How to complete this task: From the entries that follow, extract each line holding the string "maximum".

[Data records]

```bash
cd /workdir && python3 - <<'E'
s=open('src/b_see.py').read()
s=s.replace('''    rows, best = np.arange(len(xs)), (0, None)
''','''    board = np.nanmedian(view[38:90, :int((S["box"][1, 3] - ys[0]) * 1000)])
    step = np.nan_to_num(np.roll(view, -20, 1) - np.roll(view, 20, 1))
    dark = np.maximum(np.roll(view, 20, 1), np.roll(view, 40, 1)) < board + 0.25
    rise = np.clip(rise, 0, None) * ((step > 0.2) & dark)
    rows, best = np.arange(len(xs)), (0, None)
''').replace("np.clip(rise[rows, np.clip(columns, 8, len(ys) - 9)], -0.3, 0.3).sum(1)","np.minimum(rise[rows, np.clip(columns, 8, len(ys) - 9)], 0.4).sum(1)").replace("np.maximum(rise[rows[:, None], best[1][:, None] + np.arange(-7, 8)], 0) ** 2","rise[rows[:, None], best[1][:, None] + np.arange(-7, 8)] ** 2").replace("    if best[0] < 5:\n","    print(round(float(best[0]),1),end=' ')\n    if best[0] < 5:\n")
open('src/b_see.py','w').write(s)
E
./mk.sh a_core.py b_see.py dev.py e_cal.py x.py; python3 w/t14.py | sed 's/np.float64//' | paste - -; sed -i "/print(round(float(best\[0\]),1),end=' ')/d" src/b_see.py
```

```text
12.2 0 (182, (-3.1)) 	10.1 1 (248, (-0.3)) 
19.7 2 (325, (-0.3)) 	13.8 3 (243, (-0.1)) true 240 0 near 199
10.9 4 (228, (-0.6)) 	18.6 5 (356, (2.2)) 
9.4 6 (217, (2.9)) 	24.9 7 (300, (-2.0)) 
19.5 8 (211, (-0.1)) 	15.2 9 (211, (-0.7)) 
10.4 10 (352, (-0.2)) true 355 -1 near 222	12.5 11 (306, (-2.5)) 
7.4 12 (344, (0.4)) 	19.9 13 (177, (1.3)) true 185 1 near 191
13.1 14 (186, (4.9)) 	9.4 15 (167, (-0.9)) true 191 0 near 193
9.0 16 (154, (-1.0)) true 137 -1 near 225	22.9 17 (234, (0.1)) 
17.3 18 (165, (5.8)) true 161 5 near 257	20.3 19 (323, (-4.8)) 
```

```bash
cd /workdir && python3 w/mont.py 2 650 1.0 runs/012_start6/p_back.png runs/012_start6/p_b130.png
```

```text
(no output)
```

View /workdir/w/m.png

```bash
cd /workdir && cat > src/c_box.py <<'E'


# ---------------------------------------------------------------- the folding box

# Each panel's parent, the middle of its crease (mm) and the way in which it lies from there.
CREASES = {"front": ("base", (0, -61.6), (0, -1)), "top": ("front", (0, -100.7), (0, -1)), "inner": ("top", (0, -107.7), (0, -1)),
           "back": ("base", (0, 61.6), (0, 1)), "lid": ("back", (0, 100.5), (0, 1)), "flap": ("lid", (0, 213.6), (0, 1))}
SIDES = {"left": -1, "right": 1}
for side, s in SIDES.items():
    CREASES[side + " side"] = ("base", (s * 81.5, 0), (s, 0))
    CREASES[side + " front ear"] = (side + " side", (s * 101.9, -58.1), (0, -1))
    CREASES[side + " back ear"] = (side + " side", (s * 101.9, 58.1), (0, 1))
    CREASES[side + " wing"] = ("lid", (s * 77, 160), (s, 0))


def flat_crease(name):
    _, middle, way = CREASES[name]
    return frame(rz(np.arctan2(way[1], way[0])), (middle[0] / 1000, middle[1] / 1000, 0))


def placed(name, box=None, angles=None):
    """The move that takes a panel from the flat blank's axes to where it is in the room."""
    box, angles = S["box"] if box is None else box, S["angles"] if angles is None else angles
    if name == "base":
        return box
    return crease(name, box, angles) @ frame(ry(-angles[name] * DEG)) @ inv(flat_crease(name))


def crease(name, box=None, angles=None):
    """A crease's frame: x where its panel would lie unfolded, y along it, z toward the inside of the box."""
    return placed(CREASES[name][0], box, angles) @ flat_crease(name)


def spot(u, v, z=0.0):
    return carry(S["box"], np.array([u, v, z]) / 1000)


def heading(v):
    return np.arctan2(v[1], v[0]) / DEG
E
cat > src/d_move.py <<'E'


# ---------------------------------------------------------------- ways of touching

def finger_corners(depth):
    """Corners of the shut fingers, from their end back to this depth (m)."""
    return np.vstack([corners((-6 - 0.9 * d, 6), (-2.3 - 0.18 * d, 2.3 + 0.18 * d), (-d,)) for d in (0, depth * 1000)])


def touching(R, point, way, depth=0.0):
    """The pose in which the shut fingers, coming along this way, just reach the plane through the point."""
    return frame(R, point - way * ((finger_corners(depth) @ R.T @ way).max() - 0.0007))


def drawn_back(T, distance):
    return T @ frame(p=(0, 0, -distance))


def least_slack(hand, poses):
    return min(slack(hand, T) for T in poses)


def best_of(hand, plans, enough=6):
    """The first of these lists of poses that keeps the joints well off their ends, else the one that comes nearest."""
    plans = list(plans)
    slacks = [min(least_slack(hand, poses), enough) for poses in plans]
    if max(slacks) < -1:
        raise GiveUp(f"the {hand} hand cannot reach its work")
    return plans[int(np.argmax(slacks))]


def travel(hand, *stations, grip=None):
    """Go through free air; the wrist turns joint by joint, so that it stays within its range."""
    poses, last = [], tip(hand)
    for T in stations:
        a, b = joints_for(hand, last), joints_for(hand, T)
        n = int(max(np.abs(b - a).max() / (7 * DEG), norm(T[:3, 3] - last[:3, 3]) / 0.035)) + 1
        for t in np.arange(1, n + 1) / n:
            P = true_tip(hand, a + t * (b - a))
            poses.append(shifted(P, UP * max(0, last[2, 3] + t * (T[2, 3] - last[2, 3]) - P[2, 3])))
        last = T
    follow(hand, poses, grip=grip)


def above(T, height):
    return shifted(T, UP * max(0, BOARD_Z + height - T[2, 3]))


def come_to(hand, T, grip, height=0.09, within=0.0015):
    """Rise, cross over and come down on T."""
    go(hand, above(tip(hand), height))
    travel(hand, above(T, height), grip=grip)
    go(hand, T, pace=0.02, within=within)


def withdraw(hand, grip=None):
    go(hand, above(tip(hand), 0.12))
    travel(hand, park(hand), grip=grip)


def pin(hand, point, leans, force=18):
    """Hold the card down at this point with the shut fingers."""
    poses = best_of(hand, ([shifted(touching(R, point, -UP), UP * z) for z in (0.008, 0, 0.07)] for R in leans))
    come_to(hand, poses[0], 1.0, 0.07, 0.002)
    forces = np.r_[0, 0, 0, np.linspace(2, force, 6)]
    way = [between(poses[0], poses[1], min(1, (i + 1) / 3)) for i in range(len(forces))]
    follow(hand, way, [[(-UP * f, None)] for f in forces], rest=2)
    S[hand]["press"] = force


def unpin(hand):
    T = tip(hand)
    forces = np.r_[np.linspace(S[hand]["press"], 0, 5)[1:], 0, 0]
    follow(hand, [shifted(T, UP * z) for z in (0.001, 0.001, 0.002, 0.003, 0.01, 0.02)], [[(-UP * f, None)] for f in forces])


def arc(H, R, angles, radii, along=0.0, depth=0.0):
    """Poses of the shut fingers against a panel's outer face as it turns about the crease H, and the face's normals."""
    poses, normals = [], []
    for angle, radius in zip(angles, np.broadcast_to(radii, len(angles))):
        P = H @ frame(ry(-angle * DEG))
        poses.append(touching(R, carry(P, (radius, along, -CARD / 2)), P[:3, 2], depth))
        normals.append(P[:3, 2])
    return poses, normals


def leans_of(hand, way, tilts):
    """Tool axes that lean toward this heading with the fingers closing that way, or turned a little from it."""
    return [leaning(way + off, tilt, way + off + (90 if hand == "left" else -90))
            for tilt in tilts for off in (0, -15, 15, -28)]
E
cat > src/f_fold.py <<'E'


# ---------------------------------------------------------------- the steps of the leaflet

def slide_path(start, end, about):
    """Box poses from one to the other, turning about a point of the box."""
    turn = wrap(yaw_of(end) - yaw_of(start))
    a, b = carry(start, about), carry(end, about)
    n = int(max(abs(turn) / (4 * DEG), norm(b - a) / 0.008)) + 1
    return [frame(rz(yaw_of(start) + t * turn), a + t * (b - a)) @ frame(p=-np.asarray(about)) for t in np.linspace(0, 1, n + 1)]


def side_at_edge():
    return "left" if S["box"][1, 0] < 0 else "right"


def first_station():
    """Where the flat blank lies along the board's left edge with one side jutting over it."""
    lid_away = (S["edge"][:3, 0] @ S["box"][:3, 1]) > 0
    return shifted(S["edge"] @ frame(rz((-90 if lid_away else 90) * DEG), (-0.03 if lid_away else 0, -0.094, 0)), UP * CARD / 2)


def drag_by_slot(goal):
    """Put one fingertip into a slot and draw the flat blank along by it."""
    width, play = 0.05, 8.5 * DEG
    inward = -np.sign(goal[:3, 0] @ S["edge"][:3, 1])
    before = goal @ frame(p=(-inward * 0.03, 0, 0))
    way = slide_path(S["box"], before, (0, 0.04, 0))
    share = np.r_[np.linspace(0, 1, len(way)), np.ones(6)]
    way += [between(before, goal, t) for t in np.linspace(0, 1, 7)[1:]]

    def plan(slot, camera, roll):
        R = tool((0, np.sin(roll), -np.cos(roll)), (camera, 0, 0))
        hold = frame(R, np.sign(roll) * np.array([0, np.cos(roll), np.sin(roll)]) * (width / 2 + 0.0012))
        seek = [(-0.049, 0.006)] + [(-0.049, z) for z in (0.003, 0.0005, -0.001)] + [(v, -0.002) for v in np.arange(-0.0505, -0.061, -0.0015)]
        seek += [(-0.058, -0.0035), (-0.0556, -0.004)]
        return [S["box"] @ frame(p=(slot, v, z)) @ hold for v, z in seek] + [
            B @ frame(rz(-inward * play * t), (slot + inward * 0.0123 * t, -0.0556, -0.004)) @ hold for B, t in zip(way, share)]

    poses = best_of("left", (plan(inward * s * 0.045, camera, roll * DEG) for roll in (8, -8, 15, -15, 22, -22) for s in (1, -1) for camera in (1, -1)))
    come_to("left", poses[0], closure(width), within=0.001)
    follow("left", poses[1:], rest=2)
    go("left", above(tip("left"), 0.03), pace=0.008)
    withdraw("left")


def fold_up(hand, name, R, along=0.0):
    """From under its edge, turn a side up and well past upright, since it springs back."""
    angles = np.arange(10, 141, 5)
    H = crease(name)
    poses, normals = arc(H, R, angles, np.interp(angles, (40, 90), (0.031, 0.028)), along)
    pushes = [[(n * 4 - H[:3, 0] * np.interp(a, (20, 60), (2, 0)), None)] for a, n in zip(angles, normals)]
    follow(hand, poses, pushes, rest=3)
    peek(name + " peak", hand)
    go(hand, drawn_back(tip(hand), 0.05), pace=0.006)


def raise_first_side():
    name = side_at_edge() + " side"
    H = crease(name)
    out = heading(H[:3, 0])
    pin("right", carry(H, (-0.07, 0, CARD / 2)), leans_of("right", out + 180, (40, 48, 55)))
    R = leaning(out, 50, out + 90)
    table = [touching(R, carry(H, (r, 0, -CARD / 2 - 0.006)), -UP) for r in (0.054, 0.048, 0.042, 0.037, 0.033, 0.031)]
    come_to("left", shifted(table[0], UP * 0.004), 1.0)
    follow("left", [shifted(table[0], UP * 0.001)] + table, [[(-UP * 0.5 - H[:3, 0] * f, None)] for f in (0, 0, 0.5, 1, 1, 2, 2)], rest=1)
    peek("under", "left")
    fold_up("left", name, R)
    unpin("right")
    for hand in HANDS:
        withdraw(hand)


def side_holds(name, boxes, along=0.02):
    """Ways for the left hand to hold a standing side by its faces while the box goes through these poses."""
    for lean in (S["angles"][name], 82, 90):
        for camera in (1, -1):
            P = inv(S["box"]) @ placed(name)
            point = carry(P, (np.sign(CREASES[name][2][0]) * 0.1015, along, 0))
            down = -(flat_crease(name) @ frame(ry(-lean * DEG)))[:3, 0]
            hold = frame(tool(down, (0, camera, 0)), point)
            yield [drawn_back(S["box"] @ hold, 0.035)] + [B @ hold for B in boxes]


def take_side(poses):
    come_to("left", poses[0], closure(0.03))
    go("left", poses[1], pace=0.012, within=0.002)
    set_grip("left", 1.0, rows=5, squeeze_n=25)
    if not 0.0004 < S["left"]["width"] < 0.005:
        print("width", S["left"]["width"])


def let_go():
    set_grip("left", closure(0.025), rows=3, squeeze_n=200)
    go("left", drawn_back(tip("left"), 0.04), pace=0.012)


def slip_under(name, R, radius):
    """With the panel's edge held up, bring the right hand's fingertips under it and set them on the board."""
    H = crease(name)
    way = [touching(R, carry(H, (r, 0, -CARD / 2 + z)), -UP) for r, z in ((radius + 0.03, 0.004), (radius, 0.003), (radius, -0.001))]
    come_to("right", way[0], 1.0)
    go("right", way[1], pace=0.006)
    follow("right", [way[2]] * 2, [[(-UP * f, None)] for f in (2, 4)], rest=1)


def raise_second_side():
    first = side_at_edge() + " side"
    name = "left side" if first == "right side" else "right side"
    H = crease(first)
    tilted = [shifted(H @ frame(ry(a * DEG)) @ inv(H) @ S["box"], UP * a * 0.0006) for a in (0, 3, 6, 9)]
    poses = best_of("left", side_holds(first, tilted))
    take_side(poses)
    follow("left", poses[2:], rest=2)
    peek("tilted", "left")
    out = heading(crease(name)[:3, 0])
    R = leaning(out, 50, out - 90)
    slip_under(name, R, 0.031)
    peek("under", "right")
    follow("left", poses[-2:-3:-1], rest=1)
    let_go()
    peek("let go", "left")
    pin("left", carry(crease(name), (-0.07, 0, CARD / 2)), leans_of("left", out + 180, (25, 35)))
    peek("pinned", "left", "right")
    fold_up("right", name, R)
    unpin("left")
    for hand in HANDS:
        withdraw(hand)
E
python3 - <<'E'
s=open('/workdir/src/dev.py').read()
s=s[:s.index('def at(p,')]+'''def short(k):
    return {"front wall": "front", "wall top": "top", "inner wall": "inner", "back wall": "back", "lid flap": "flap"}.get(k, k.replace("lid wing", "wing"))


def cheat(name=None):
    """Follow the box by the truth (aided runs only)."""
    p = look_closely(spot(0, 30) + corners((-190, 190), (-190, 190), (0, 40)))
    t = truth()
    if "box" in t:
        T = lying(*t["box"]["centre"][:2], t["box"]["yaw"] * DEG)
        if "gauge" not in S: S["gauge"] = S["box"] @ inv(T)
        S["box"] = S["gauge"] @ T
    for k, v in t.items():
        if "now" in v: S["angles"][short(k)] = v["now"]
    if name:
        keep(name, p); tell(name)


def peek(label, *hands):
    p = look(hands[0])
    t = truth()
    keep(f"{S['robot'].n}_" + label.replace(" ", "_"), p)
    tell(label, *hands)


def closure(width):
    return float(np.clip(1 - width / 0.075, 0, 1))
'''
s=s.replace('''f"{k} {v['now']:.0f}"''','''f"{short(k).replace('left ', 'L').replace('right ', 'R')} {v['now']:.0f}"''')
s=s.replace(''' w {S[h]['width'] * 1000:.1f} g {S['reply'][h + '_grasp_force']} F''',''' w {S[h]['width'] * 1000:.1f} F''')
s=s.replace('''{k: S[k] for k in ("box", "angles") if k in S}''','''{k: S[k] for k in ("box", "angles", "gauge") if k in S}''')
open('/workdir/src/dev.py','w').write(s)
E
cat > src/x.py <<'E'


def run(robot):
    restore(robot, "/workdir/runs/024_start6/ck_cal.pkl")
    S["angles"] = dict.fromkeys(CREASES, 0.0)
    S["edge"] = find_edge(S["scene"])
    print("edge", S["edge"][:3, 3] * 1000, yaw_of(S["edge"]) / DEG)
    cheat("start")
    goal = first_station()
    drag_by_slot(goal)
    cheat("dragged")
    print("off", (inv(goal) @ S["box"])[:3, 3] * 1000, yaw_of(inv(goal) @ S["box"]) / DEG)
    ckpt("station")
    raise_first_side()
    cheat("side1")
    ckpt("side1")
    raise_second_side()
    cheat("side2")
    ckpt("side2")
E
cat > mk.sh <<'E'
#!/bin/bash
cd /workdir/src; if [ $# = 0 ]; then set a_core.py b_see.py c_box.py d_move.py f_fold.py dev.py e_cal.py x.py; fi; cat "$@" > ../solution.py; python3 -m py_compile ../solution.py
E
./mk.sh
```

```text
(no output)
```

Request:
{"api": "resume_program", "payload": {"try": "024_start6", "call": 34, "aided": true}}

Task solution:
    dark = np.maximum(np.roll(view, 20, 1), np.roll(view, 40, 1)) < board + 0.25
''').replace("np.clip(rise[rows, np.clip(columns, 8, len(ys) - 9)], -0.3, 0.3).sum(1)","np.minimum(rise[rows, np.clip(columns, 8, len(ys) - 9)], 0.4).sum(1)").replace("np.maximum(rise[rows[:, None], best[1][:, None] + np.arange(-7, 8)], 0) ** 2","rise[rows[:, None], best[1][:, None] + np.arange(-7, 8)] ** 2").replace("    if best[0] < 5:\n","    print(round(float(best[0]),1),end=' ')\n    if best[0] < 5:\n")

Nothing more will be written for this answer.